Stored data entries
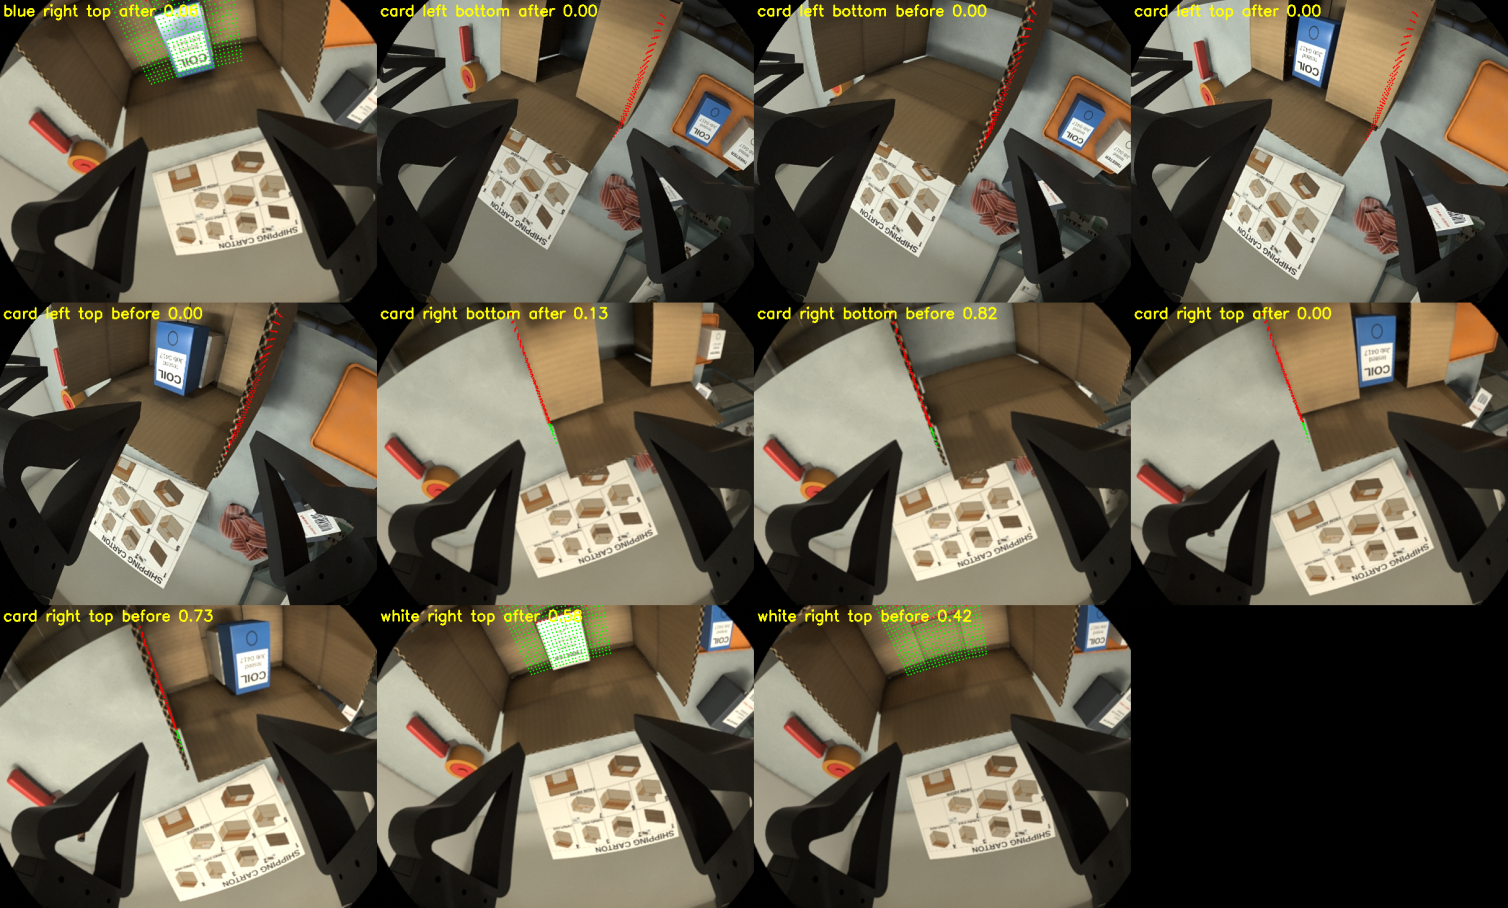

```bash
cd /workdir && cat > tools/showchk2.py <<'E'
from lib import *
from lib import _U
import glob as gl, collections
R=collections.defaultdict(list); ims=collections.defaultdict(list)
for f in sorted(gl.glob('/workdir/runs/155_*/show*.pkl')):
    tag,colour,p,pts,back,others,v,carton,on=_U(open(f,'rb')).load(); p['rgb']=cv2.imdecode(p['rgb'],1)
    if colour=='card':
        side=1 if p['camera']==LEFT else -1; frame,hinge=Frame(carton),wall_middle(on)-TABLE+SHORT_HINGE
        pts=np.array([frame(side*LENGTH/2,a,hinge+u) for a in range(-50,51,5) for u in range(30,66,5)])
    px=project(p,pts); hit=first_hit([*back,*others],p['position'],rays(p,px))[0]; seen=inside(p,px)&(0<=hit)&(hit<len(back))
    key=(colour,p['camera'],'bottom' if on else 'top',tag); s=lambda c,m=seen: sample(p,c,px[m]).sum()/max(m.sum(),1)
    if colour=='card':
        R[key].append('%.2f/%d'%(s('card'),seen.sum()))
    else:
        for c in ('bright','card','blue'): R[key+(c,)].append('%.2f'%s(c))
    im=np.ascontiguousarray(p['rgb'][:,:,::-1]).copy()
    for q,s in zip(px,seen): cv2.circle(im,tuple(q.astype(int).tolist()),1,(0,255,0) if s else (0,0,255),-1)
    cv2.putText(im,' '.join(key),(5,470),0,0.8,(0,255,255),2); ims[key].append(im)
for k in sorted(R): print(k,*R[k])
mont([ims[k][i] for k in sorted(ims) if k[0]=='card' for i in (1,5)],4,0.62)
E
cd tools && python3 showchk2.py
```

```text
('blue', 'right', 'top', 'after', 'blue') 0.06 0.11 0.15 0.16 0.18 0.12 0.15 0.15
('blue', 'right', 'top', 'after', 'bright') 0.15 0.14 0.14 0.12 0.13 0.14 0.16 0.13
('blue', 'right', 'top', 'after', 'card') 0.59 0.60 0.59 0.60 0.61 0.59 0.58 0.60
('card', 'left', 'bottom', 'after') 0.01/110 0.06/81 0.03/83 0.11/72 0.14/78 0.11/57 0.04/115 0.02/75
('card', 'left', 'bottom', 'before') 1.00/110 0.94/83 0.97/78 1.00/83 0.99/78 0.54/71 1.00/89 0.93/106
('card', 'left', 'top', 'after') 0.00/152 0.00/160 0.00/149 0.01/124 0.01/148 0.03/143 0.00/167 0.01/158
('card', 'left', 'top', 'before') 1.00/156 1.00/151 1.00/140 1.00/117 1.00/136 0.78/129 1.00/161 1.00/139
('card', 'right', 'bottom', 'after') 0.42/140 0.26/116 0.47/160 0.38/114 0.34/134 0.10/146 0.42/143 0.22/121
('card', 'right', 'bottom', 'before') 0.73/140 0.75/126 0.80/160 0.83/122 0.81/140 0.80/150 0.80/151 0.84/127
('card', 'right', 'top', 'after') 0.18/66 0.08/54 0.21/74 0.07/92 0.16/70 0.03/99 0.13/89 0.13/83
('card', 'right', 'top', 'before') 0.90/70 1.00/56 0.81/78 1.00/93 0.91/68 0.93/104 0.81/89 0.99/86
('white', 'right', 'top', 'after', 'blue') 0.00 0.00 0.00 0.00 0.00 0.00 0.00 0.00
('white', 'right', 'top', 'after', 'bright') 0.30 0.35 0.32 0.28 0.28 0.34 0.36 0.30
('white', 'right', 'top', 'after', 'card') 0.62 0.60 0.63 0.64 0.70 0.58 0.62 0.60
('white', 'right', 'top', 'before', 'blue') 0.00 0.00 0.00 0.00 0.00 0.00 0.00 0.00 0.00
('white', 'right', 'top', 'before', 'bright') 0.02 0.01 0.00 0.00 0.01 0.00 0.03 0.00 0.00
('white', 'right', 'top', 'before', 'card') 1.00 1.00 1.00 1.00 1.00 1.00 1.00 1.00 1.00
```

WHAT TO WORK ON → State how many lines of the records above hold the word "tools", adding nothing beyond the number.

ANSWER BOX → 2